Scarred by real-life ‘Fauda’: Meet the champion for soldiers suffering with PTSD

Oren Or Bittoun gives speeches around the world urging veterans to talk about their experiences.

Oren Or Bittoun's story (YouTube/אורן אור ביטון Oren Or Bittoun)
It took 16 years of running away from his problems for Oren Or Bittoun, a former commander of the Border Police’s undercover counterterrorism unit, to get a proper diagnosis for what he was suffering from.
Bittoun was one of the first soldiers in the unit, taking part in dozens of classified operations in the West Bank during the First Intifada. During one operation, in 1992, he saw the chief of his unit killed, shot in the head by a Palestinian terrorist.
“I was supposed to die,” Bittoun, still visibly scarred from the event, told The Jerusalem Post during an interview in Herzliya.
While Bittoun saw many things during his service, his commander’s death was the straw that broke the camel’s back. After a short debriefing by the army he went home to commit suicide.

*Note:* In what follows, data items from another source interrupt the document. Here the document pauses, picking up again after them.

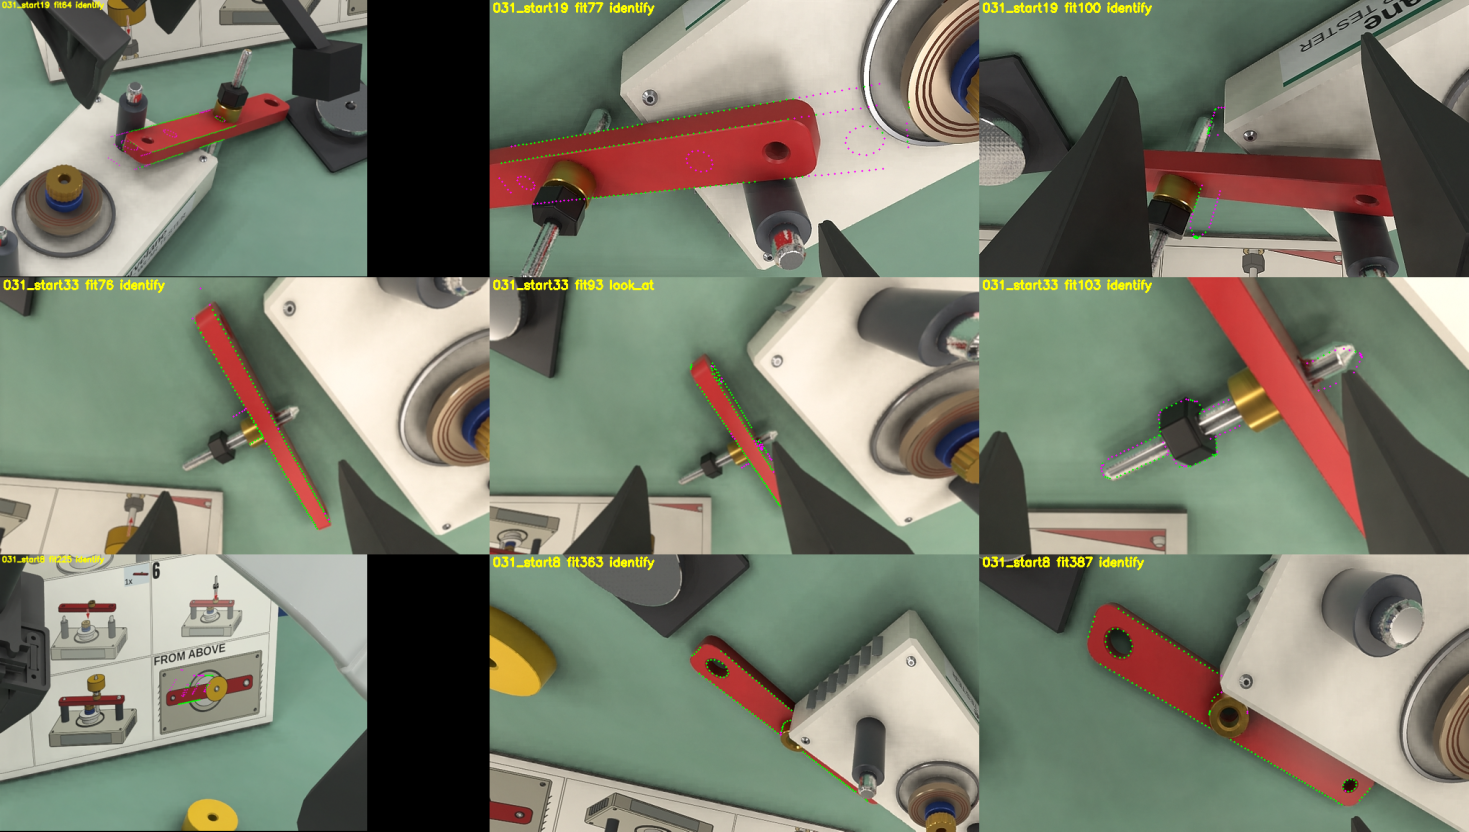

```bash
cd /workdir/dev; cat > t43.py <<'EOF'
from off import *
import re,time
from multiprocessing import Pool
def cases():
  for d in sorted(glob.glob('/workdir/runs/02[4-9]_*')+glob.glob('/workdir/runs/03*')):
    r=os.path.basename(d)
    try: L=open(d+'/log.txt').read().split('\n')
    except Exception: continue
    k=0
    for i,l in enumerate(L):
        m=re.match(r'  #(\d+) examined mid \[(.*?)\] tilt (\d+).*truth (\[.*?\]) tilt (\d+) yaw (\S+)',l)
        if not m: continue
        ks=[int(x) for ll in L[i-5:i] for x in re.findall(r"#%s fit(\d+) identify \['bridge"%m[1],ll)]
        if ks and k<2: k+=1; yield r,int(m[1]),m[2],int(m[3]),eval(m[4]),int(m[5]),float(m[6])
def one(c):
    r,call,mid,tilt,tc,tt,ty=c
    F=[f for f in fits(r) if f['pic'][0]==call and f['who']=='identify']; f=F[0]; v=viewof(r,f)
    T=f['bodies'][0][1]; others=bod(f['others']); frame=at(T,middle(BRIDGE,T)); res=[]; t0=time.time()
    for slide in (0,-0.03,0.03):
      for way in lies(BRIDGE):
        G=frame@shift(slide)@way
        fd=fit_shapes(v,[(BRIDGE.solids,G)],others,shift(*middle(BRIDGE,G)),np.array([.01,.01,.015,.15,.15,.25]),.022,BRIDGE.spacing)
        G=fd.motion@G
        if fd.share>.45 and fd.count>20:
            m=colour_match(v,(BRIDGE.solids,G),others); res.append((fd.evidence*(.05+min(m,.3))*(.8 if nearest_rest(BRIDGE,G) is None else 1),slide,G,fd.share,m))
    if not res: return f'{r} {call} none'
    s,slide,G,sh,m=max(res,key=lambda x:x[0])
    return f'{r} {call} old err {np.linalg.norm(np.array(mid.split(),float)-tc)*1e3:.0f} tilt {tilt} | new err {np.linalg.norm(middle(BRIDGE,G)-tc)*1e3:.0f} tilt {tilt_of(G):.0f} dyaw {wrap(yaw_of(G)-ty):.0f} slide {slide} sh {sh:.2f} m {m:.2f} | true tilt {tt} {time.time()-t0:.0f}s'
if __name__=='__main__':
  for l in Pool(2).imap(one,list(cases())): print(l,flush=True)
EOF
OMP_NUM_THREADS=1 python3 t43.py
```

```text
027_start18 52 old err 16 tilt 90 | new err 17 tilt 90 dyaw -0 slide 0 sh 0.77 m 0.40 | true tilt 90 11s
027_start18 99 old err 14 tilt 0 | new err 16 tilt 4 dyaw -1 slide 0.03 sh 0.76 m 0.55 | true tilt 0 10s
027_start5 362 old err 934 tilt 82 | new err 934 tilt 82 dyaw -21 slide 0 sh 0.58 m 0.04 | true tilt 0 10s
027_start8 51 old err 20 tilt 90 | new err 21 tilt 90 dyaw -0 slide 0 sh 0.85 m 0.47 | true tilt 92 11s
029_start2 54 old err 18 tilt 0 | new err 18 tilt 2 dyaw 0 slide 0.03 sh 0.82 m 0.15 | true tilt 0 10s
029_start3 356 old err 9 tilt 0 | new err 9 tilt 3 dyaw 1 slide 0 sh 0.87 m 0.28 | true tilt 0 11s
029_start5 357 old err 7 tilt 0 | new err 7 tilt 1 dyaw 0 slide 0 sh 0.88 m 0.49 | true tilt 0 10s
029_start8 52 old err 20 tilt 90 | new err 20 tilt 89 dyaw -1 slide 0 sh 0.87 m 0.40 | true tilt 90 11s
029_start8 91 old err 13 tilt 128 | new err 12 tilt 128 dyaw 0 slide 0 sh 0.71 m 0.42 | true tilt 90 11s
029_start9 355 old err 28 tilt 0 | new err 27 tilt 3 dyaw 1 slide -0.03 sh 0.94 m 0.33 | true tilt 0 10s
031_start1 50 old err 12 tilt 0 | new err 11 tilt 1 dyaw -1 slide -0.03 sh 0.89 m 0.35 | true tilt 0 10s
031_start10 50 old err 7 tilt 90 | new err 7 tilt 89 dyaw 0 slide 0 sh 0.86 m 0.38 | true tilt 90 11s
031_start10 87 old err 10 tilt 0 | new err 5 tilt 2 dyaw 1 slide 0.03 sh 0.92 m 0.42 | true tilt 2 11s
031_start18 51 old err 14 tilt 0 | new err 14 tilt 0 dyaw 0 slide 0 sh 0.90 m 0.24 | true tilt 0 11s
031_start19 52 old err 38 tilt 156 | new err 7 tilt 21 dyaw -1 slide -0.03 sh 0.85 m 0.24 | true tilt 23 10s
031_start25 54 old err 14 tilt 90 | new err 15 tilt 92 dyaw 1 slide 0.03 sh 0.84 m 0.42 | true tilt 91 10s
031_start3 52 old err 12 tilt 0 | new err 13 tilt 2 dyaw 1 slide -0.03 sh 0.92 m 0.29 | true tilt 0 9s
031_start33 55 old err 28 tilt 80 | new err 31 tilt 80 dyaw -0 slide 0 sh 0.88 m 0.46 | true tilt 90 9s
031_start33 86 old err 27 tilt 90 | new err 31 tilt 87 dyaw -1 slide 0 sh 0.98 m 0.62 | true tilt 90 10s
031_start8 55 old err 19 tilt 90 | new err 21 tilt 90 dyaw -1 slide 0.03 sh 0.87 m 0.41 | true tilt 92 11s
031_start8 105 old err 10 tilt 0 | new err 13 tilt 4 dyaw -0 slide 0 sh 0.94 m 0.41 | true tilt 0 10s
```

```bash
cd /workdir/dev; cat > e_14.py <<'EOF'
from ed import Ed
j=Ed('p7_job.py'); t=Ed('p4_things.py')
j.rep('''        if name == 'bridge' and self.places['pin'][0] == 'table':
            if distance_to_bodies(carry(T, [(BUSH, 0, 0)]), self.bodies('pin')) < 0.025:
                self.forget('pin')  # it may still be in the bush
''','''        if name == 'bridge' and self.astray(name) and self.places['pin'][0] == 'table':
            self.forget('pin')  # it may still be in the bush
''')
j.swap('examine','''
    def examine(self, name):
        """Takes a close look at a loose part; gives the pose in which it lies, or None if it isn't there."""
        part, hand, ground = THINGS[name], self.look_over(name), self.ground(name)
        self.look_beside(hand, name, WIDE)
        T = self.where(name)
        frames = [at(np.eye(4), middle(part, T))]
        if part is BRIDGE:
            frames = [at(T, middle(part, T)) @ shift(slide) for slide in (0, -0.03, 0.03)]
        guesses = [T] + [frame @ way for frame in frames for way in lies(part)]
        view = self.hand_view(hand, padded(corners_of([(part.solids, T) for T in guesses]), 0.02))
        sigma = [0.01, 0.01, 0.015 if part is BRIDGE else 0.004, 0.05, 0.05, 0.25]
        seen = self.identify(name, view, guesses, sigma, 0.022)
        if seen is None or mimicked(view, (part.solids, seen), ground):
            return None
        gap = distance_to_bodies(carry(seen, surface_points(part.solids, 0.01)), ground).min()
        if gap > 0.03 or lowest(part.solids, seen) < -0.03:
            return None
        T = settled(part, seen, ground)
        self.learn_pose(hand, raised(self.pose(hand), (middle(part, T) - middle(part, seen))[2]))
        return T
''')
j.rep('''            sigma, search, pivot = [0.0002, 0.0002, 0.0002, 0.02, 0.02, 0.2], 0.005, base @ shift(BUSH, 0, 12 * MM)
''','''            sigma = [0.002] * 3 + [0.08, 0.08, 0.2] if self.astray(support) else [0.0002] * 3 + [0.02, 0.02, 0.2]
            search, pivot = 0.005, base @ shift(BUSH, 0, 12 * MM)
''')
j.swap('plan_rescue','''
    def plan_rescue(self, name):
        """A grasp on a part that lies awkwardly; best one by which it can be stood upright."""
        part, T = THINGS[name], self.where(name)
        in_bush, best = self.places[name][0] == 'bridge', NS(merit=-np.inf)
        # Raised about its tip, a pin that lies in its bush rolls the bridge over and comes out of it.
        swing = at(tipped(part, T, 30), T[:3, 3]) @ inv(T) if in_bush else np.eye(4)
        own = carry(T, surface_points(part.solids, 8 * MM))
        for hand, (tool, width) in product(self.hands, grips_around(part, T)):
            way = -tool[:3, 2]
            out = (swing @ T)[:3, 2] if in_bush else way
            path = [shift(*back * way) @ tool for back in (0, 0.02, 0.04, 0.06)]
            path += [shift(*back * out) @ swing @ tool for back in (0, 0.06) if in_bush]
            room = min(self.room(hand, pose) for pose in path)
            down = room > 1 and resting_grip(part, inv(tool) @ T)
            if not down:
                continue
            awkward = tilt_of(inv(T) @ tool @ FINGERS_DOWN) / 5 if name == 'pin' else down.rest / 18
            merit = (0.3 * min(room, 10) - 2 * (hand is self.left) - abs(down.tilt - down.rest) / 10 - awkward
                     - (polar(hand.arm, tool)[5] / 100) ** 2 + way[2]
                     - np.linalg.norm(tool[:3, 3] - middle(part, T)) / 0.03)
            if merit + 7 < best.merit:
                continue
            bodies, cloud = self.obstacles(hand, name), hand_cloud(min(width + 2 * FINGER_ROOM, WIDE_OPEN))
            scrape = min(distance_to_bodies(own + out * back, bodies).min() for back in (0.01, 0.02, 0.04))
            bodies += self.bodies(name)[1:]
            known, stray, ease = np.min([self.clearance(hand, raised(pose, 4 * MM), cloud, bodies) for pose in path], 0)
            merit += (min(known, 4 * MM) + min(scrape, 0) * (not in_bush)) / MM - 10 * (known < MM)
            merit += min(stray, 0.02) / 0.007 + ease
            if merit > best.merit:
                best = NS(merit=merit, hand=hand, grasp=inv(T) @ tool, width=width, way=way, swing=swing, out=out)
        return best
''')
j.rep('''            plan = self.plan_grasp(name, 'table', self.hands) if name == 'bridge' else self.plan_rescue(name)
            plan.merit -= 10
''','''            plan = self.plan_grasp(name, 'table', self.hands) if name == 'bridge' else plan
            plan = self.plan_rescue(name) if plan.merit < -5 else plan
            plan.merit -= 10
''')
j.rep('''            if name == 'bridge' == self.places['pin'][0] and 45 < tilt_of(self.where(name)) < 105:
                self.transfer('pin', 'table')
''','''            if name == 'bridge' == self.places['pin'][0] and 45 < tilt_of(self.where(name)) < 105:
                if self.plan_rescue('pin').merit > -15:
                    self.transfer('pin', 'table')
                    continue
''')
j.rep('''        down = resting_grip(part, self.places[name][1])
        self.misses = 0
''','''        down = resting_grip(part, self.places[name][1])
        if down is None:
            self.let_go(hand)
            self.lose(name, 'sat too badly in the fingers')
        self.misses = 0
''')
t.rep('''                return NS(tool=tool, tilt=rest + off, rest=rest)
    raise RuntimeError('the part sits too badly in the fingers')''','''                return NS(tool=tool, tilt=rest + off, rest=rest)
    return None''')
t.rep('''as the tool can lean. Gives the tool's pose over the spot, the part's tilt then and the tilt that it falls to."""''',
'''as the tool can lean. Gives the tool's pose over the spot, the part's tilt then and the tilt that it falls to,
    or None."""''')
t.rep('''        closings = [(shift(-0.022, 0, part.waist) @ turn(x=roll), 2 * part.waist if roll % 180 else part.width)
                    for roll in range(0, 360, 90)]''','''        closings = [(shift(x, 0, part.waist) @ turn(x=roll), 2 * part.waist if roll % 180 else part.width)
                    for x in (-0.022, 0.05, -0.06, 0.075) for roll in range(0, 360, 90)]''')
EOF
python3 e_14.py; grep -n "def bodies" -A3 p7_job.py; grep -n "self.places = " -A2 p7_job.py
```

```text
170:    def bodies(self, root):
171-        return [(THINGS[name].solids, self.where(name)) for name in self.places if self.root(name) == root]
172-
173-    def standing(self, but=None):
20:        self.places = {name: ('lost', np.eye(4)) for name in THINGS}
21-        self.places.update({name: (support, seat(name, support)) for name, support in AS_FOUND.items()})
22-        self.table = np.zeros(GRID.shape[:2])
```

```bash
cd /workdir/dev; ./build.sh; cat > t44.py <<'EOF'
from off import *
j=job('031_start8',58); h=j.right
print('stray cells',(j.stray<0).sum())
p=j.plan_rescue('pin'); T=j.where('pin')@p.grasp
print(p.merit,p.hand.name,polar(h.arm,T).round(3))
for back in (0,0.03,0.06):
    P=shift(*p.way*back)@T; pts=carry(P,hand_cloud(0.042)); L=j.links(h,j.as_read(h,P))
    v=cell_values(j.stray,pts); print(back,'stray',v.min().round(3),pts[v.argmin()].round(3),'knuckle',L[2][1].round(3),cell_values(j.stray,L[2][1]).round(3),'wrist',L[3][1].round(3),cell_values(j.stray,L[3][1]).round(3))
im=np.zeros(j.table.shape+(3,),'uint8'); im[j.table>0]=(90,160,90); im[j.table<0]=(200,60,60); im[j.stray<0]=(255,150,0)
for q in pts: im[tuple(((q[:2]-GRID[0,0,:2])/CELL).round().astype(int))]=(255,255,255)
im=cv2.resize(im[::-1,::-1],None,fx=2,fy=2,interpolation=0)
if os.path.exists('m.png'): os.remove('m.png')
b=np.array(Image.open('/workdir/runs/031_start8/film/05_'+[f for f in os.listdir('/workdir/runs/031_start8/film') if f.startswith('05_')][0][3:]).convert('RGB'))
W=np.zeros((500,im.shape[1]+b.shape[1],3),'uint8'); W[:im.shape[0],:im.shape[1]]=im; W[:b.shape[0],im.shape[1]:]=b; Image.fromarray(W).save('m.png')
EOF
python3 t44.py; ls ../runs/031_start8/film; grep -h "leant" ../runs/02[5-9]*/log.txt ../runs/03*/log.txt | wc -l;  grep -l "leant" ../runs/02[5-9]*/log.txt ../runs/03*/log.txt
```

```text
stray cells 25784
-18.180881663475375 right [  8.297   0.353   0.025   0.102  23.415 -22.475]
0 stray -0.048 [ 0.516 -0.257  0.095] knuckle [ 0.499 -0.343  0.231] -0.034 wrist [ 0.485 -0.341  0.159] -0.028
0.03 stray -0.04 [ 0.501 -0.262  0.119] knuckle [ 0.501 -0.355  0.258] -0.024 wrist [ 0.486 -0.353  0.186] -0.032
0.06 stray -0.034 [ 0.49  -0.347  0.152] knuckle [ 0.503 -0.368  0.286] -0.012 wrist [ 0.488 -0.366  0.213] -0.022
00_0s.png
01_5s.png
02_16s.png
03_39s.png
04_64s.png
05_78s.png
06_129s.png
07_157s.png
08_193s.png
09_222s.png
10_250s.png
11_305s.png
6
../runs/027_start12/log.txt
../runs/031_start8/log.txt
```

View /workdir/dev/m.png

“I cocked my weapon, pointed it to my head and said the Shema Yisrael prayer,” he said. “I remember the door opening and my mother screaming and jumping on me... the gun went off, striking the floor, and it was only then that I realized what had happened.
“I didn’t tell anyone. I kept my suicide attempt secret.”

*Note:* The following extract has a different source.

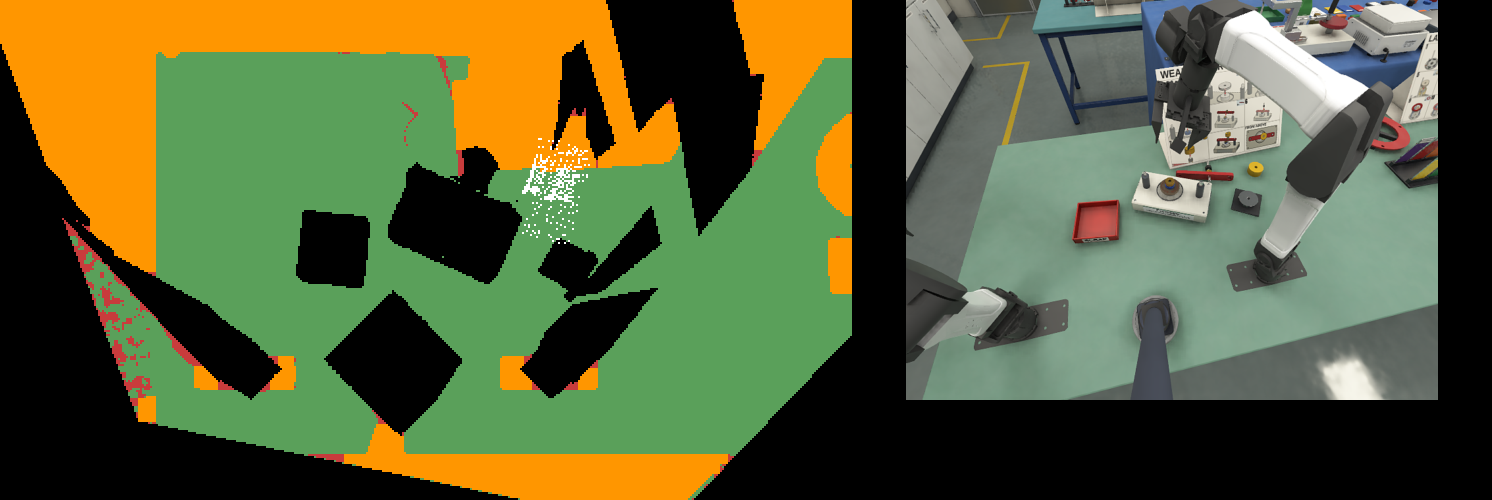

Soldiers who suffer from post-traumatic stress disorder usually re-experience traumatic battlefield events, through flashbacks or nightmares, severe anxiety, and uncontrollable thoughts about the event, severely impacting their everyday life.
After being released from the army Bittoun ran away from his problems, living in the Congo, New York, Switzerland, London and Paris before finally returning to Israel with his wife and eldest son.
According to Bittoun, no matter where he was, even in the Swiss Alps, he wore a gun and knife wherever he went, sure that someone was out to kill him.
“My body was in Tel Aviv but my soul was in the West Bank, in Jenin,” he said, adding that he would scream out his dead commander’s name in his sleep.
One night, 16 years after losing his commander, Bittoun came home from work and had a flashback to that night.
“Sixteen years later, I smelled everything... the smoke, death... I saw everything again, and then I felt someone grab my neck,” he said. “I grabbed the person back and when I opened my eyes I saw it was my six-year-old daughter. She was turning blue.”
“She started crying, asking me, ‘Daddy why do you want to kill me?’” Bittoun said. “I didn’t know what to say except that I loved her.”
It was then that his wife made him get help.
“I didn’t know what PTSD was, I thought I was crazy,” Bittoun told the Post, adding that no one in the army at that time knew how to recognize PTSD, and while it’s improved by leaps and bounds, “it’s not enough.”
While Israel does not have a specific unit dealing with veterans as the US has, the Defense Ministry and the IDF provide wounded soldiers and their families with a variety of services, including mental health treatment.
Some nine months after officials from Israel and the US met to discuss joint cooperation in the field of treating soldiers suffering from PTSD, Deputy Defense Minister Eli Ben-Dahan has recommended that Israel adopt two initiatives already in place in the US for wounded veterans.
More than 1.6 million US veterans receive mental health treatment from the Department of Veterans Affairs, and the ministry allows veterans to get treatment for five years after their discharge without registering with the VA at some 300 clinics around the country.
According to sources familiar with Ben-Dahan’s initiatives, the ministry wants to make the mental health of a soldier suffering from PTSD a priority, making sure that they get the mental health treatment required without being held up by bureaucracy.
The source told the Post it is imperative to shorten the bureaucratic process as it is crucial to be diagnosed and to receive the proper treatment as soon as possible after experiencing a traumatic event.
Bittoun has since become a role model for IDF soldiers who suffer from PTSD, writing a book about his experience and helping former soldiers who reach out to him on Facebook for help and give speeches around the world about PTSD .
“I’ve made this my life mission. My old mission was to be a soldier, but now my mission is to help others who suffer as I did,” Bittoun said. “Don’t close your eyes. If it is hard and you feel like it’s too much, go talk to someone. Don’t deal with it alone. If you don’t talk about it, it will only get worse.”